All that to say, I’ll grab any chance I can find to try recipes that utilize this much maligned, oft-abused gourd in ways that show off its true potential. By true potential, I mean in a manner in which you can actually taste it, something this lovely, little sandwich cookie does. Not too sweet, utilizing cinnamon, allspice, and cloves, which enhance the earthiness and richness of pumpkin rather than covering it, and adding the perfect accompaniment of cream cheese frosting. I ate several of these after they were done, which, as I’ve mentioned, isn’t something I usually do.

And you can skip the pastry bag; I used a 2 tablespoon cookie scoop to measure these out onto the pan, and it worked just fine.

Chocolate Sugar Cookies

Sugar cookies are usually a production. You make the dough. You put them in the fridge. You wait. You roll and cut or slice. You put them back in the fridge. You bake. You decorate. Even I get impatient, and the kids? Forget it.

So when I let Zora pick cookies for us to make and she flipped through the book and said, “Chocolate Sugar Cookies,” I almost said no.

Good news, cookies lovers: these are the easiest sugar cookies ever and they’re chocolate. I had never made chocolate sugar cookies before. I hadn’t even considered it. Why? No idea. But they go right from mixer bowl to pan to oven with no fridge time and they come out perfectly. Additionally: rolling things in sugar only makes them better. Natural law.

Confession: I left the butter out to soften and whipped it very well but didn’t melt it because I didn’t feel like washing another bowl. It didn’t seem to matter.

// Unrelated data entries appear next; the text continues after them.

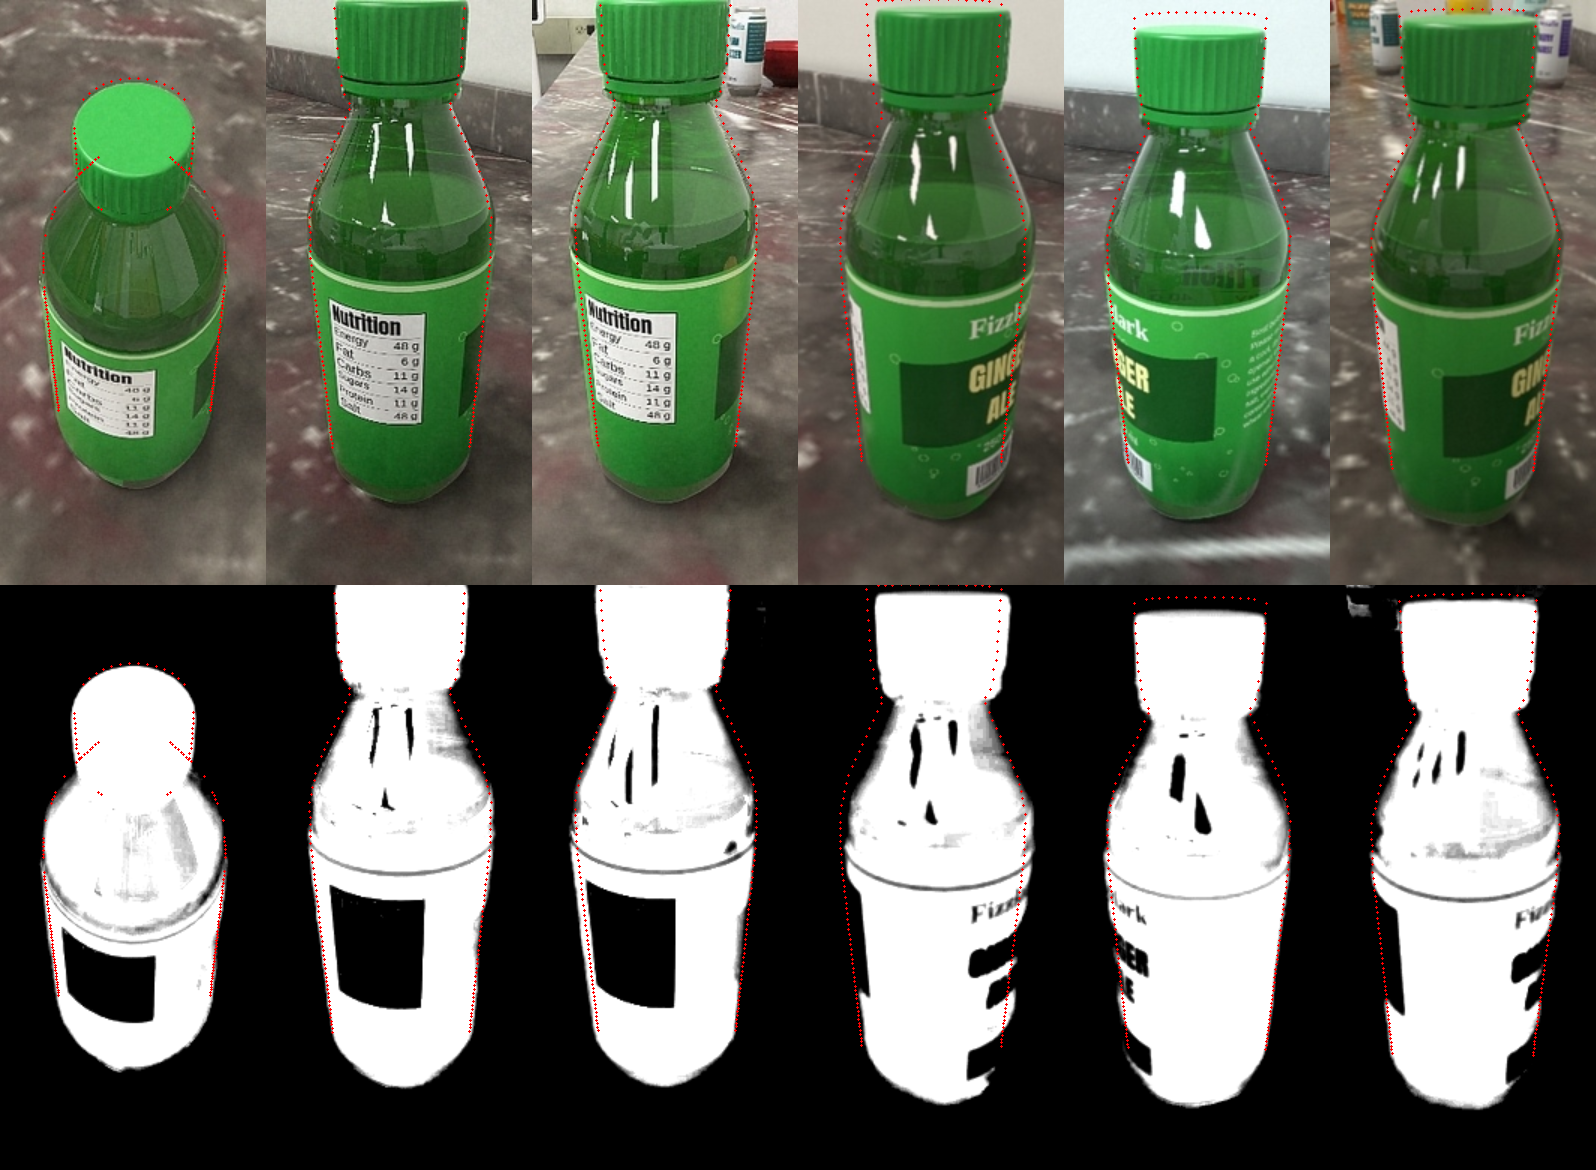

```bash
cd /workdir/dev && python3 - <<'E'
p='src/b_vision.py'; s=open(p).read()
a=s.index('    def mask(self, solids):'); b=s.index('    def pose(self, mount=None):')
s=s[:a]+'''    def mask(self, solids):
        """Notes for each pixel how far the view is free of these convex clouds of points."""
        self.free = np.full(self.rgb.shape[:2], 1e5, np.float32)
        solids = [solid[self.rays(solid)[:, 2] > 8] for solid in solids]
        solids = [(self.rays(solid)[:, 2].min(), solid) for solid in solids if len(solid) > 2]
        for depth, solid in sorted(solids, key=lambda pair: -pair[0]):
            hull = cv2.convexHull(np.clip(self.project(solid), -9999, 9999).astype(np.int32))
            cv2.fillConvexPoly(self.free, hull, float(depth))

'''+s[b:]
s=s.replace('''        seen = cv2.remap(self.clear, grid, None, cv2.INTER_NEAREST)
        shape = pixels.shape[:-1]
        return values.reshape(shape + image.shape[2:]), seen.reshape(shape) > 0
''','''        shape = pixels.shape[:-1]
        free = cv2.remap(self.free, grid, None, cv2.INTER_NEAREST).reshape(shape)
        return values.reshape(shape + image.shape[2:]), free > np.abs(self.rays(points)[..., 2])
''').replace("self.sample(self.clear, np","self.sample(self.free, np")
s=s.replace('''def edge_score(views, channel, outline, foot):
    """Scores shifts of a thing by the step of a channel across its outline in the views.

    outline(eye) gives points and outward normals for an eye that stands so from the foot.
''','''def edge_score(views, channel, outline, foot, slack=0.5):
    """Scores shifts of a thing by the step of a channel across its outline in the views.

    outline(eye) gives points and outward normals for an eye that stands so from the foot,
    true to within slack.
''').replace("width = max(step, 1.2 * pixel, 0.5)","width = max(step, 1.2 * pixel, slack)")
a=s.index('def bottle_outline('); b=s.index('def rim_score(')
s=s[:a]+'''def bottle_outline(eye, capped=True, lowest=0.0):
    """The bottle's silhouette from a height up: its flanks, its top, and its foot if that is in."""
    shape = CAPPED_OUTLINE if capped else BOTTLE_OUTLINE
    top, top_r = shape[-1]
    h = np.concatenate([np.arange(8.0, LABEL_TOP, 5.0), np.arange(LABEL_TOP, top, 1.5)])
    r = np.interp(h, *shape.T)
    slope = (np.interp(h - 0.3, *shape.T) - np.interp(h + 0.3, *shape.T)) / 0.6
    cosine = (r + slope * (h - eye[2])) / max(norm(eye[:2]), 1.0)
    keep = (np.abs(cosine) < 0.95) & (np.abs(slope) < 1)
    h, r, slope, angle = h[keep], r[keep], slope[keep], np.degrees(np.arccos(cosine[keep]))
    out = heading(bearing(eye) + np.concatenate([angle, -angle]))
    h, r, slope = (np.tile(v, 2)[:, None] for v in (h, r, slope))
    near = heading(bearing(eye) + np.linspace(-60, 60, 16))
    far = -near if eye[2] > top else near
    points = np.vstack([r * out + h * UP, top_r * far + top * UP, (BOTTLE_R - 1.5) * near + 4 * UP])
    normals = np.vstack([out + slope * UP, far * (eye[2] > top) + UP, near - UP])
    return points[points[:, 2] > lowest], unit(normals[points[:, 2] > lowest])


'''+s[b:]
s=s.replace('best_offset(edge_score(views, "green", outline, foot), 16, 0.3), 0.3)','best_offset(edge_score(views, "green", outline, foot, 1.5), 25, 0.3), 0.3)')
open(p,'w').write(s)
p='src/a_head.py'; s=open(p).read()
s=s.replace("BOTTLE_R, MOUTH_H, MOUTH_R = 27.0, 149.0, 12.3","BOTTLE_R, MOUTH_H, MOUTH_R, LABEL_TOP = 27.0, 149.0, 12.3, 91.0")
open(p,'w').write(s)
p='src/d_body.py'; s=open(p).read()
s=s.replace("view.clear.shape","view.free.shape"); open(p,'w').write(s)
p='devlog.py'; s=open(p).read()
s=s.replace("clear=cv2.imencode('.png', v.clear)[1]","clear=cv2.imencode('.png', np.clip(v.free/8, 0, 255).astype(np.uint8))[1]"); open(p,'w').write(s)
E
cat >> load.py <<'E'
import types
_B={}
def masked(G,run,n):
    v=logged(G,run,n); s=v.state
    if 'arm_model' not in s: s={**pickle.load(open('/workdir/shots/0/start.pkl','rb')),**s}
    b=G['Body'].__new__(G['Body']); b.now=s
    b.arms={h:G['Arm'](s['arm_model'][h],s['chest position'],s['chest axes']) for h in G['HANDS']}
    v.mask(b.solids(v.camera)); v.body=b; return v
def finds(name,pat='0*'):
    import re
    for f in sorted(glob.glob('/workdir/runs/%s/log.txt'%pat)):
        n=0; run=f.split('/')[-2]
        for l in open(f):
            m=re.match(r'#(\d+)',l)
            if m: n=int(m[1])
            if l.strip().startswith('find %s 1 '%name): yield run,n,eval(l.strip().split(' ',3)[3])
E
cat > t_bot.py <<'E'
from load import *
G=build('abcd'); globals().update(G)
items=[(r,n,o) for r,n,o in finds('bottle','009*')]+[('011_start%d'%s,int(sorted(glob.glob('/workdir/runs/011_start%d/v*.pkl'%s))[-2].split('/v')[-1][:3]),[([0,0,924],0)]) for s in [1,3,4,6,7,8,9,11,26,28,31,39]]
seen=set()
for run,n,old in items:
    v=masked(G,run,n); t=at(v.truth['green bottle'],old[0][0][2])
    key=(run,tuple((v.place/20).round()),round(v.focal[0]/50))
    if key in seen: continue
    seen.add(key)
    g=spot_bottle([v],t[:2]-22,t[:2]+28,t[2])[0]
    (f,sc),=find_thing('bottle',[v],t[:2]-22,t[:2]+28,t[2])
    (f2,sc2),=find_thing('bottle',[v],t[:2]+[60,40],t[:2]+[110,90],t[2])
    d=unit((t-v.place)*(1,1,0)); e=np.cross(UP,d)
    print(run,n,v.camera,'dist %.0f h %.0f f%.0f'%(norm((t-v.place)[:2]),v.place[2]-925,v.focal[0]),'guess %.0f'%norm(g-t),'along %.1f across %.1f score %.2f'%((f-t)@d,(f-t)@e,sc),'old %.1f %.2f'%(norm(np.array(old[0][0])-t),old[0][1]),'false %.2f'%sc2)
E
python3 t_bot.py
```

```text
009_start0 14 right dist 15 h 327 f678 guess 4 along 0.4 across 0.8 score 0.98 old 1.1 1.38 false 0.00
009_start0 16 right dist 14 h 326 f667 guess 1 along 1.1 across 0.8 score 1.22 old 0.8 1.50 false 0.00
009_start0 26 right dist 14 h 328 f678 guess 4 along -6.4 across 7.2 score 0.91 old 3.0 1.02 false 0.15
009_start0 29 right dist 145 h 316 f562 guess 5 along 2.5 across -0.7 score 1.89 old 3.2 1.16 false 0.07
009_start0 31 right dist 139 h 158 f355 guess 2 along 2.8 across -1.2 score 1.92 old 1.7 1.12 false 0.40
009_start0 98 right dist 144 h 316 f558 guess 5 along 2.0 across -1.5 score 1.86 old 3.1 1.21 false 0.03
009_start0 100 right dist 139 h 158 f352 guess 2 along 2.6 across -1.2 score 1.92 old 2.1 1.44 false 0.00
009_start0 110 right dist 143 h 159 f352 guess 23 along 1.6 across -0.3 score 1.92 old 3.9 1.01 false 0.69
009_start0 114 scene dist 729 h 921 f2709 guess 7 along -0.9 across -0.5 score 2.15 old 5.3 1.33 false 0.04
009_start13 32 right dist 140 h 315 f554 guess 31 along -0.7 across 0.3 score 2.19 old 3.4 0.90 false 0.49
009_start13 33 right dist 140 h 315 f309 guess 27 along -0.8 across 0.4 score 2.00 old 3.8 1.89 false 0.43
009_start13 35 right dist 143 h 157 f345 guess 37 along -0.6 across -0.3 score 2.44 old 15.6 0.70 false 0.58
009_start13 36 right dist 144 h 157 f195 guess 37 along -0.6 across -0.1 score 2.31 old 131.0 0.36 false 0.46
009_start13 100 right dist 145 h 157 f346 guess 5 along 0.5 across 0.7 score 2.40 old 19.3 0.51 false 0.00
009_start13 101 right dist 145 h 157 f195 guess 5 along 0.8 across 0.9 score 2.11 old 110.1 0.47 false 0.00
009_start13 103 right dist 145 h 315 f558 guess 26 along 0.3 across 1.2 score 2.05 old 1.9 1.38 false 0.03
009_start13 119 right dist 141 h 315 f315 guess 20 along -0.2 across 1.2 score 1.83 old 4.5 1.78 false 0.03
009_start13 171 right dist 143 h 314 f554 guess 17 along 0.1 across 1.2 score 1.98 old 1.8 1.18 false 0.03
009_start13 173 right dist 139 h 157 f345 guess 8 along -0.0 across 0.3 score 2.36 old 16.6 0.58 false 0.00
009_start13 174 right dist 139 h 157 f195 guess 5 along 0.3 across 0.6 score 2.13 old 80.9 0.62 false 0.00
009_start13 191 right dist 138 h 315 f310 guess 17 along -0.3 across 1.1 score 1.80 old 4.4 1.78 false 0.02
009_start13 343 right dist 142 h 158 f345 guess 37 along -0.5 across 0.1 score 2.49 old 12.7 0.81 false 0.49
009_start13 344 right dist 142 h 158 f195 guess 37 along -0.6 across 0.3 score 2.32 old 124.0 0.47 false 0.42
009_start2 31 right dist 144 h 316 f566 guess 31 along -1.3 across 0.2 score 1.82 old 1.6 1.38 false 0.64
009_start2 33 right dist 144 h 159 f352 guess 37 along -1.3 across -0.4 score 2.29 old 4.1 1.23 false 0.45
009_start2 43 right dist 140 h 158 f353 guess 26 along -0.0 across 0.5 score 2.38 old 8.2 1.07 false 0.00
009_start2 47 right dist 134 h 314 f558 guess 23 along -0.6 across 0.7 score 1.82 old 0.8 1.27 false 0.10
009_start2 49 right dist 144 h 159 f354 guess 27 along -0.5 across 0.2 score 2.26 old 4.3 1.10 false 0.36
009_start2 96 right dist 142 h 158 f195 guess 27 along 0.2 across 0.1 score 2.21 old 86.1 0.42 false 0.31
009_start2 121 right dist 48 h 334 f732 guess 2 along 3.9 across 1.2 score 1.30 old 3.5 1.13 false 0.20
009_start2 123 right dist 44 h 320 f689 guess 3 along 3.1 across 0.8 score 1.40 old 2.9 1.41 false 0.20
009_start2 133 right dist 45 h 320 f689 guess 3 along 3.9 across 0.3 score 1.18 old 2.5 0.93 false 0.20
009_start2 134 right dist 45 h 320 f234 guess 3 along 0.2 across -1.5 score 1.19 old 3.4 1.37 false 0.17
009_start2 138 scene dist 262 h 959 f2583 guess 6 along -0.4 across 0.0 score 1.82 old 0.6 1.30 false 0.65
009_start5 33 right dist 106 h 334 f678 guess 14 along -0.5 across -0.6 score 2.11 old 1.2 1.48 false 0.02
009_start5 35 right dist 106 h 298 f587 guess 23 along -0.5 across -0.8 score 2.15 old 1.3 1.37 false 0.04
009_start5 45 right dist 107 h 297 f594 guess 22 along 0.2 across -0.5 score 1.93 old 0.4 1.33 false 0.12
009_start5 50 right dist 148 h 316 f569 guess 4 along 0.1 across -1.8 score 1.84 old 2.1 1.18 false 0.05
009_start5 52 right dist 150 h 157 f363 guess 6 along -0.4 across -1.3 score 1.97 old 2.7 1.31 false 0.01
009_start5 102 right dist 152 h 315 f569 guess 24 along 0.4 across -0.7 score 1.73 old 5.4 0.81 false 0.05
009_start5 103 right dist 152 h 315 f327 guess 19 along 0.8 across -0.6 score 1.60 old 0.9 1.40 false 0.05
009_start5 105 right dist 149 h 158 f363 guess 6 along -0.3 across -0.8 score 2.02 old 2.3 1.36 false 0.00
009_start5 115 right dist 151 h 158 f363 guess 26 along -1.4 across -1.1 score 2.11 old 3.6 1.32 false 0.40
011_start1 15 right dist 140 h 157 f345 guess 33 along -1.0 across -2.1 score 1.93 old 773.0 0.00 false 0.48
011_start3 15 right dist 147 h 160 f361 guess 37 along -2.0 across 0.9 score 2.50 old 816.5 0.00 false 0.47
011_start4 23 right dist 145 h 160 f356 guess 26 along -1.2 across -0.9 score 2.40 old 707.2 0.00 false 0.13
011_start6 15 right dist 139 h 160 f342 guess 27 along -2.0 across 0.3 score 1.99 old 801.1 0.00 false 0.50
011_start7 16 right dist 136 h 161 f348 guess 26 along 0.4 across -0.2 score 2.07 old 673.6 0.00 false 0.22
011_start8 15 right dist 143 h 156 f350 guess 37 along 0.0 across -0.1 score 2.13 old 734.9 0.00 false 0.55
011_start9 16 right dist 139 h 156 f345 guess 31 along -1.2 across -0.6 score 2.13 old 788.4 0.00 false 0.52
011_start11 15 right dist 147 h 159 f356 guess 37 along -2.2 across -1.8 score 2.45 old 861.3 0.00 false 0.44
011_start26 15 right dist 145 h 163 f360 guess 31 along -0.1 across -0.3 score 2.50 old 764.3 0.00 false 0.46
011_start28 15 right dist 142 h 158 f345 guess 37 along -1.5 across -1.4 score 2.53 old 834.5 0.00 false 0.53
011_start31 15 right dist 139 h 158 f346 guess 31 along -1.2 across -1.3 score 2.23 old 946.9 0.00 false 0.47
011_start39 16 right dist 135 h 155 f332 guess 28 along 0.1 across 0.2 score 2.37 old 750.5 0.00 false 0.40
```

Chocolate Chunk Oatmeal Cookies with Pecans and Dried Cherries

Jamie and I have taken to asking many of the folks we speak to on The Great Big Beautiful Podcast if they have a favorite cookie in order to spark our own baking inspiration. When we spoke to author Ronald Smith, he cited a well-made oatmeal raisin as his top choice, so I searched The Perfect Cookie for a recipe. The only one I could find is gluten-free, to which I’m not opposed but for which I didn’t have the proper ingredients. Gluten-free baking requires the proper ingredients (I discovered this the one time I tried it and ended up with, after three hours in the oven, a pool of oil with apples and burned bits of flour substitute floating in it rather than an apple cake). What I did find, however, was the aforementioned.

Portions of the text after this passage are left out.